Archive for the ‘Ethical Culture’ Category

Imagine there was no religion…

Thursday, June 4th, 2009

In March, Daniel Everett spoke about endangered languages at a Long Now seminar (audio, summary). In 1977 Everett, then a Christian missionary, went to work with the Pirahã tribe in the center of the Amazon.  A tribe that

numbers only 360, spread in small groups over 300 miles. An exceptionally cheerful people, they live with a focus on immediacy, empiricism, and physical rigor that has shaped their unique language (Brand, 2009)

What I found most astonishing was that they have no creation stories or myths. While this would seem to be fertile ground for a missionary it actually had the opposite effect. The ultimate empiricists, the Pirahã  believe only what they can see, what their elders have seen, or what others have told them that they have seen. When unable to provide evidence for his god the Pirahã lost interest in discussing it further. Moreover, in that failed effort Everett lost his faith as well. During his presentation he tells a rather charming story about this experience which he evidently expands in his book Don’t Sleep, There Are Snakes: Life and Language in the Amazonian Jungle.

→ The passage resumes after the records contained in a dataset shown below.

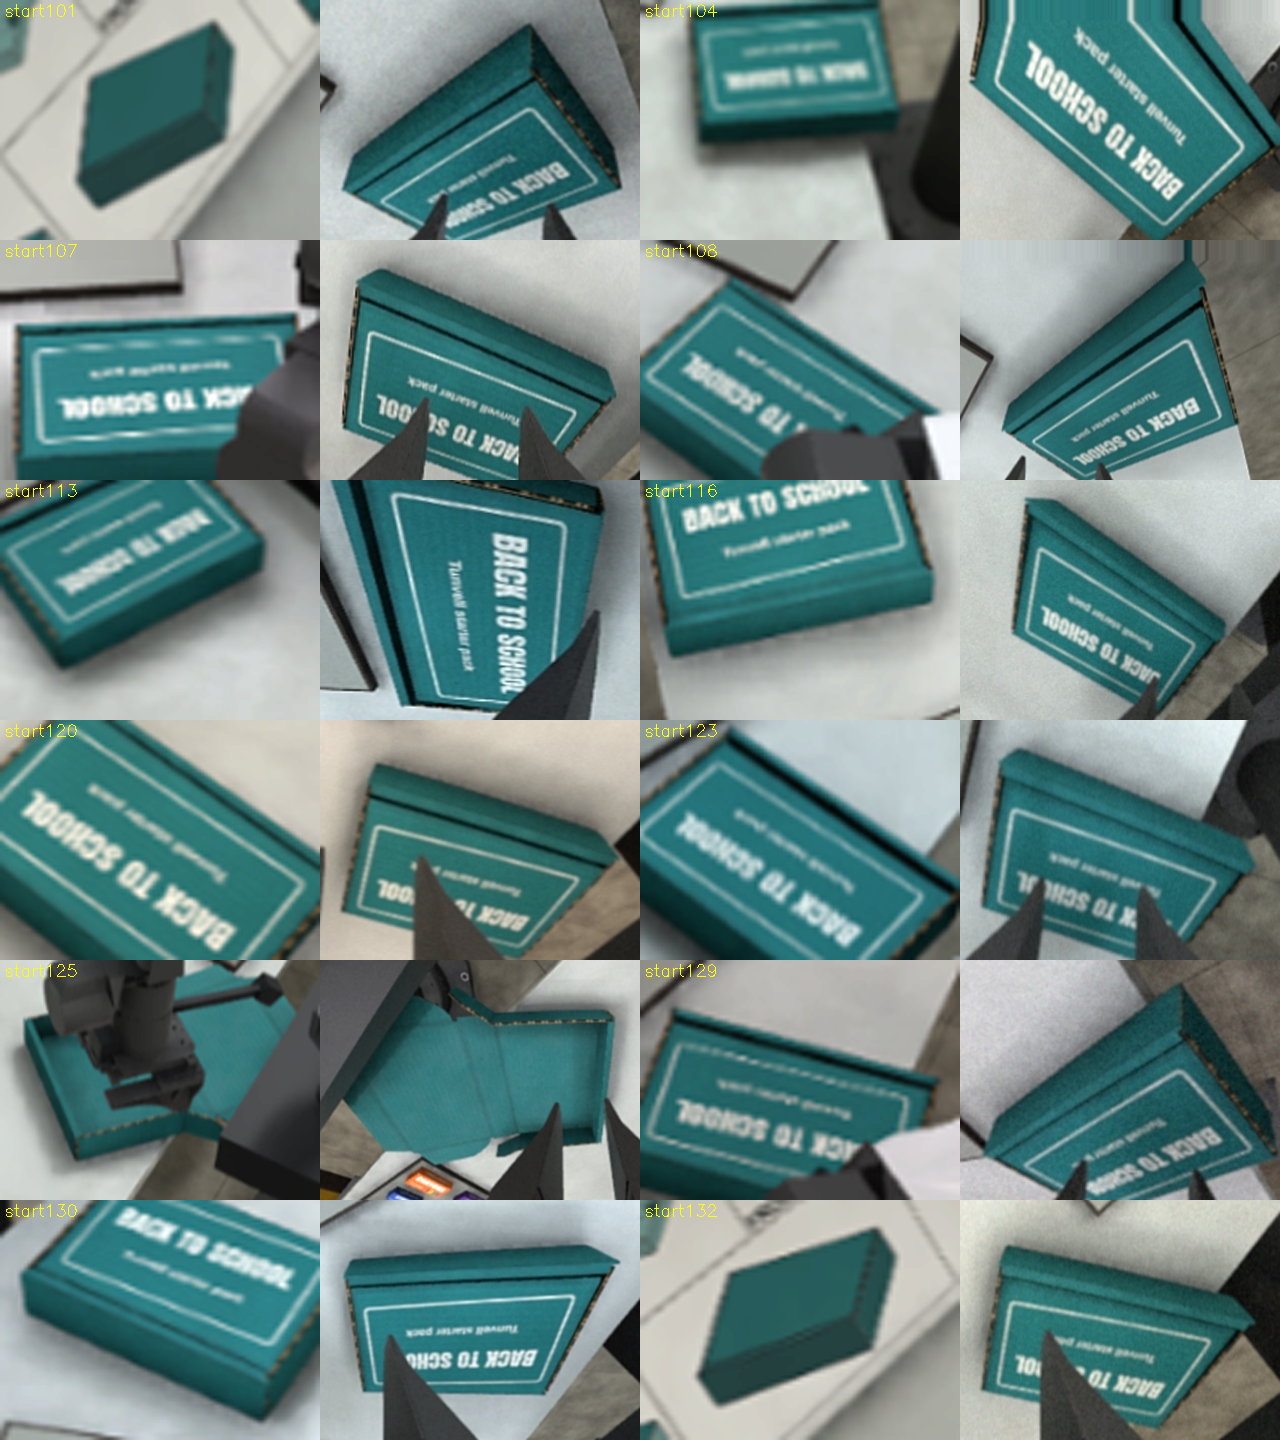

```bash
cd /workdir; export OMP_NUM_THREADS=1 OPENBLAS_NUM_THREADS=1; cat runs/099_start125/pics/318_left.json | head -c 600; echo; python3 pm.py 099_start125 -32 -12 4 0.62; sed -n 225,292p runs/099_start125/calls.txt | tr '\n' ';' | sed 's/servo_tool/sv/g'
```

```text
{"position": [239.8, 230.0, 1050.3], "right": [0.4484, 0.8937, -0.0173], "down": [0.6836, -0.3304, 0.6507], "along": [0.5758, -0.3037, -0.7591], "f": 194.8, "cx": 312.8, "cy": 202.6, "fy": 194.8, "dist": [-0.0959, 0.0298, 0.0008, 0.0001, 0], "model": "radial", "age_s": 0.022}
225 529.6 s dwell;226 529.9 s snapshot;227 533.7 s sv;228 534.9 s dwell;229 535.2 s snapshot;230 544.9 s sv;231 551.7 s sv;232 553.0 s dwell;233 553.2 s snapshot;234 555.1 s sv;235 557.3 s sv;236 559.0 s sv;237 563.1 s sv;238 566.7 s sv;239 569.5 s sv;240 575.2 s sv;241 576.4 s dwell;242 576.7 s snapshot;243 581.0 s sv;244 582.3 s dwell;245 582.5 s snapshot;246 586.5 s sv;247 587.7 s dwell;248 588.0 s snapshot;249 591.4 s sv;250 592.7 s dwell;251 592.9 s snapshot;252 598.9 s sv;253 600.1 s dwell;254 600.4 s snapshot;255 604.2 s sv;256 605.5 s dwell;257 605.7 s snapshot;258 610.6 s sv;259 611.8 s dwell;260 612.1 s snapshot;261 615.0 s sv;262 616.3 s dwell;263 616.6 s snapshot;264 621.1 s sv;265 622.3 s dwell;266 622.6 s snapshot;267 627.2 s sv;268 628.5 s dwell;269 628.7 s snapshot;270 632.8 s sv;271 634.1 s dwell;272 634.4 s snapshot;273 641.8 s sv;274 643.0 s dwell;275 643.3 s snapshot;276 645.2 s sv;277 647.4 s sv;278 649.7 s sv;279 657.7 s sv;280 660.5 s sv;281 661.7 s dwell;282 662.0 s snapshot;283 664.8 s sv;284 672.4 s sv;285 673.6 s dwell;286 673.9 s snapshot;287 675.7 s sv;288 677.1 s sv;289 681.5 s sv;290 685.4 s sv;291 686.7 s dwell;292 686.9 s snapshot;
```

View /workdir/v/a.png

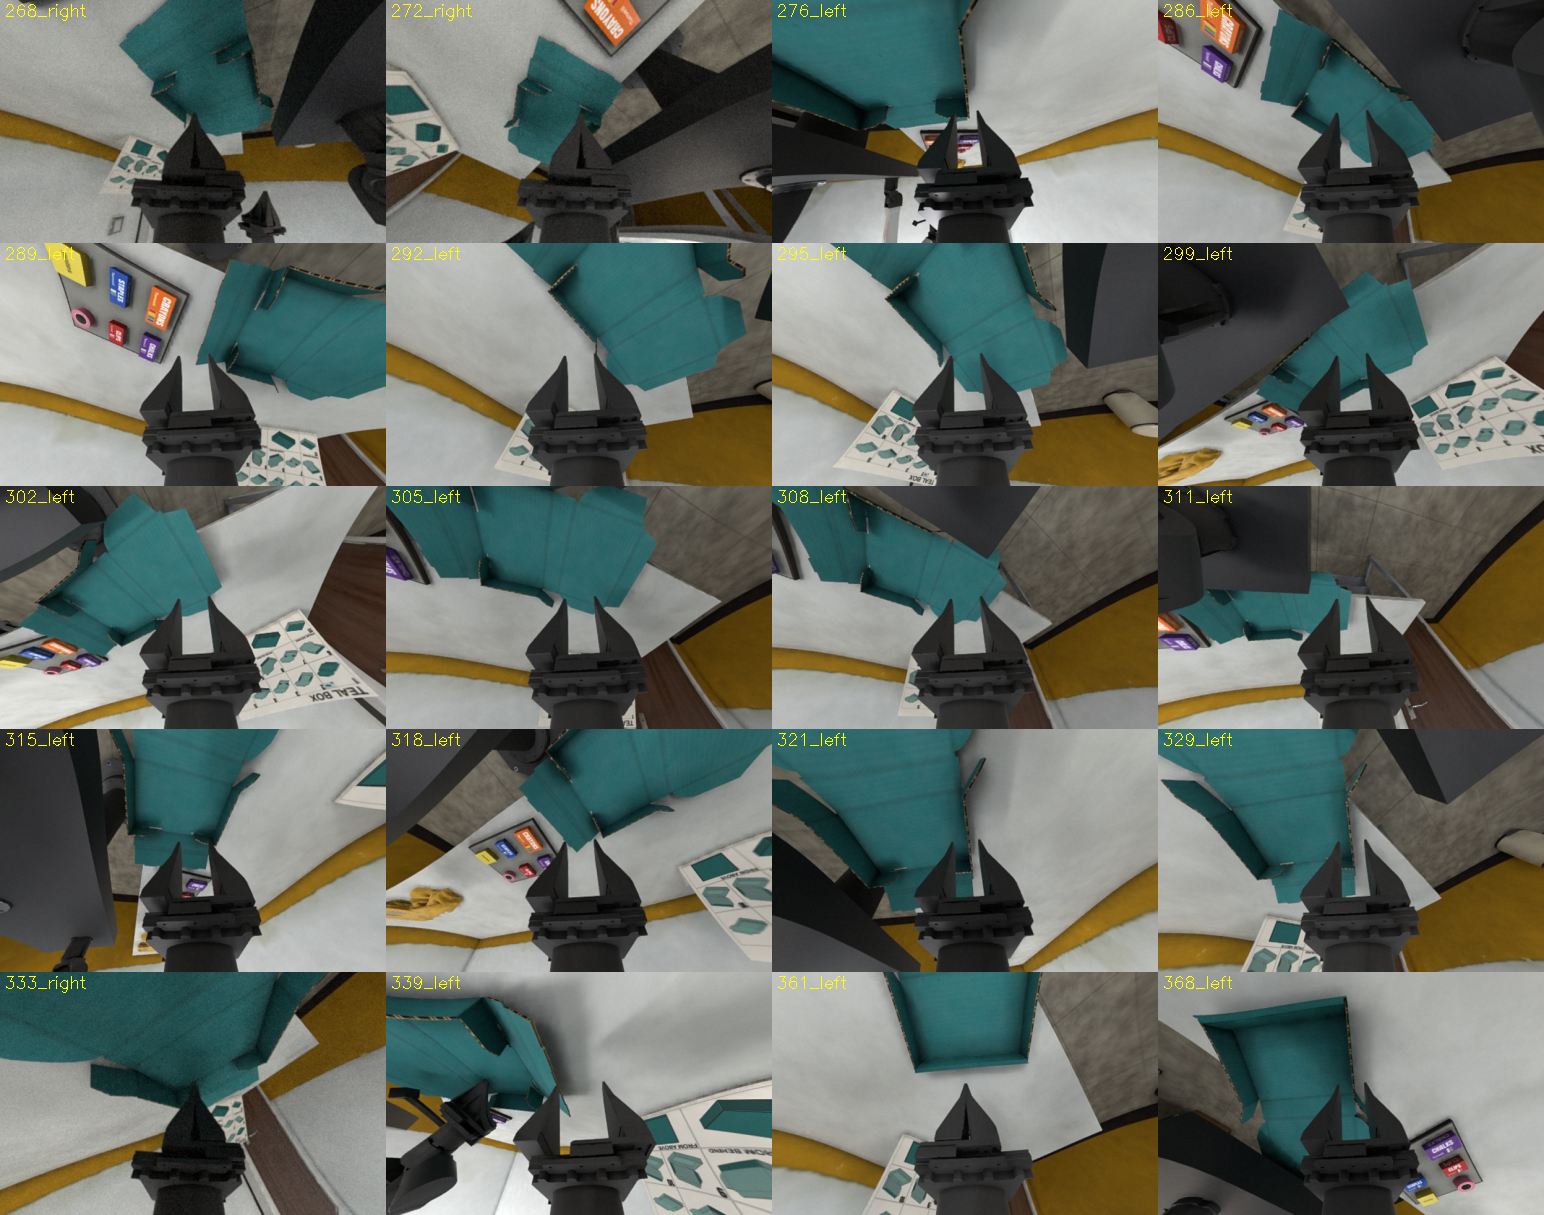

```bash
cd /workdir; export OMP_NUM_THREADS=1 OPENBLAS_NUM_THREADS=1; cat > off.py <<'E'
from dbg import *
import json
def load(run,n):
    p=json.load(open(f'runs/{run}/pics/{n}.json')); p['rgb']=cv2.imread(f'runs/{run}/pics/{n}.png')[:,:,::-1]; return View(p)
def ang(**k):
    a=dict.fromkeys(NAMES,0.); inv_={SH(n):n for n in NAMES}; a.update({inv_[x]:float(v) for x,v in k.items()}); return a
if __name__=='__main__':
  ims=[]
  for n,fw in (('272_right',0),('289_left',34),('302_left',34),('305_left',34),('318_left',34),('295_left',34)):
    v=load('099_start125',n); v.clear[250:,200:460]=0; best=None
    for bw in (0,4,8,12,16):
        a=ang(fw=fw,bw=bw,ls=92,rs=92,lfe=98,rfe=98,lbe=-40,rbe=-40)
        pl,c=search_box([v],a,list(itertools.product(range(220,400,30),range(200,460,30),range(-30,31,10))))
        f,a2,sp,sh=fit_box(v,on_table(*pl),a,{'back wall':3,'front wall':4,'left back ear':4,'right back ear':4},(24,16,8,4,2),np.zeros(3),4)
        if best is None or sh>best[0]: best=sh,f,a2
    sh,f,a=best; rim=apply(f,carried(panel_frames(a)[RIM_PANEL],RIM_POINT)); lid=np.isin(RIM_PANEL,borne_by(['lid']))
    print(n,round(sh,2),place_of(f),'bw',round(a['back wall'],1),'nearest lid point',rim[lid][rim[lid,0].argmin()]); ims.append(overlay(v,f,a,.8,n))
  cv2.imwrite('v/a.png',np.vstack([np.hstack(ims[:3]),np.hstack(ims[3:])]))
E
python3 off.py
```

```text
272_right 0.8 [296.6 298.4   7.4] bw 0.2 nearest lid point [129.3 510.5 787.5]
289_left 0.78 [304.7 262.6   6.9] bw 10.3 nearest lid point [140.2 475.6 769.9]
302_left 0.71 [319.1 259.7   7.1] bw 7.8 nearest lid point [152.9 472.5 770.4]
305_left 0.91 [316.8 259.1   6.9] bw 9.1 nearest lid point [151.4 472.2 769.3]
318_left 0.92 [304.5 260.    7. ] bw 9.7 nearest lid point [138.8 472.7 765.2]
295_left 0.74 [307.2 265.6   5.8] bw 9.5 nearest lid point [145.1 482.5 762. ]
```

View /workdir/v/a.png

I had always thought that all peoples had creation stories, that all peoples had created one or more gods. It is most refreshing to know that is evidently not the case.

I want to be an organ donor

Thursday, January 15th, 2009

I just read Kate Lovelady’s (the Leader of the St. Louis Ethical Society) blog post discussing one of her new year’s resolutions to make sure her wishes to be an organ donor were recognized.

I checked the back of my license and saw that would not have helped - I would have to sign as well as two witnesses - that seems more dificult than it should be. While my family knows my wishes I decided to take Kate’s advise and visited this national site which has links to information from each of the various states.

Going to the Missouri link, I worked for a while and finally figured out how to register on the state’s web site. The usability of the site clearly has never been tested by watching real people try to walk through the process. They have managed to create a site that is well deigned to frustrate rather than help users. The ability to get to the pages is hidden, the text confusing, and trying to fill out the forms when you are able to get to them is counterintuitive. But, if you are persistent, you can in fact use it to register to make your wishes known.

So I did it - so can you. Find out how to register in your state and make your wishes known so that when you loose your life you can pass parts of it along to others in need.

Leadership St. Louis - 1.1 (Please, tell me about myself.)

Wednesday, September 24th, 2008

Prior to our opening retreat we have all taken the DISC assessment ( an "assessment" not a "test") that describes our leadership behaviors. According to the presenter, like the Myers-Briggs it is based on Jungian theory, though the presentation does not stress this nor do I see an obvious connection.

Four dimensions are described and we are asked to self select the one that we feel most closely reflects how we are at work. For my part I select the "detail oriented and completion focused" C type as slightly more important to me than the D type with its "get it done attitude." Meeting with others who also find affinity with this dimension is a lot like talking to myself. What my C group members describe doing is exactly what I to do as a matter of course.

When we get our actual results I find that I am must know myself pretty well. I was indeed highest in C followed, lower by a single point, by D. Termed creative by the DISC report it reflects my interest in the specific details of getting things to work and the desire to actually get things to work and to make decisions.

As a psychologist, trained in assessment, I find the results of assessments I take about myself fascinating. Do I see myself in the results? Do I see others in the assessment? Can I see how a particular individual might score and why they and I have the relationship that we do? In this case I can answer yes to all of these question.

But more interesting to me are the questions from the group. I have taught for the last 10 years at the American Ethical Union’s Lay Leadership Summer School. There we have traditionally taught and used the Myers-Briggs. So, as I listen to and participate in the DISC portion of our weekend it is with both ears - as a LSL participant and as a faculty doing similar work for the AEU. The questions and comments from the groups are remarkably similar.

I am both this way AND that way, it depends on the situation.

Is my score related to American or world cultures?

These were hard questions to answer.

How can this be valid?

There is more to me than this.

The presenter fields the questions carefully, stressing the ideas that this is "only one data point," that we each have a unique personality, and that we cannot be fully described by the pattern of four scales. 

For me, the idea of assessment seems so natural. That those few questions on the assessment, hard as they were to answer, do seem to accurately describe things about the way I think and work. Yet it is clear that my response is idiosyncratic. Others are clearly concerned reading more, or less, into the assessment then is there.

When I last used the Myers-Briggs in Summer School I worked hard at minimizing the stress the assessment caused our students by presenting it as a useful heuristic. That helped some. But no more than the comments of our DISC presenter. The questions and concerns remain the same. Perhaps that is just the way it is going to be.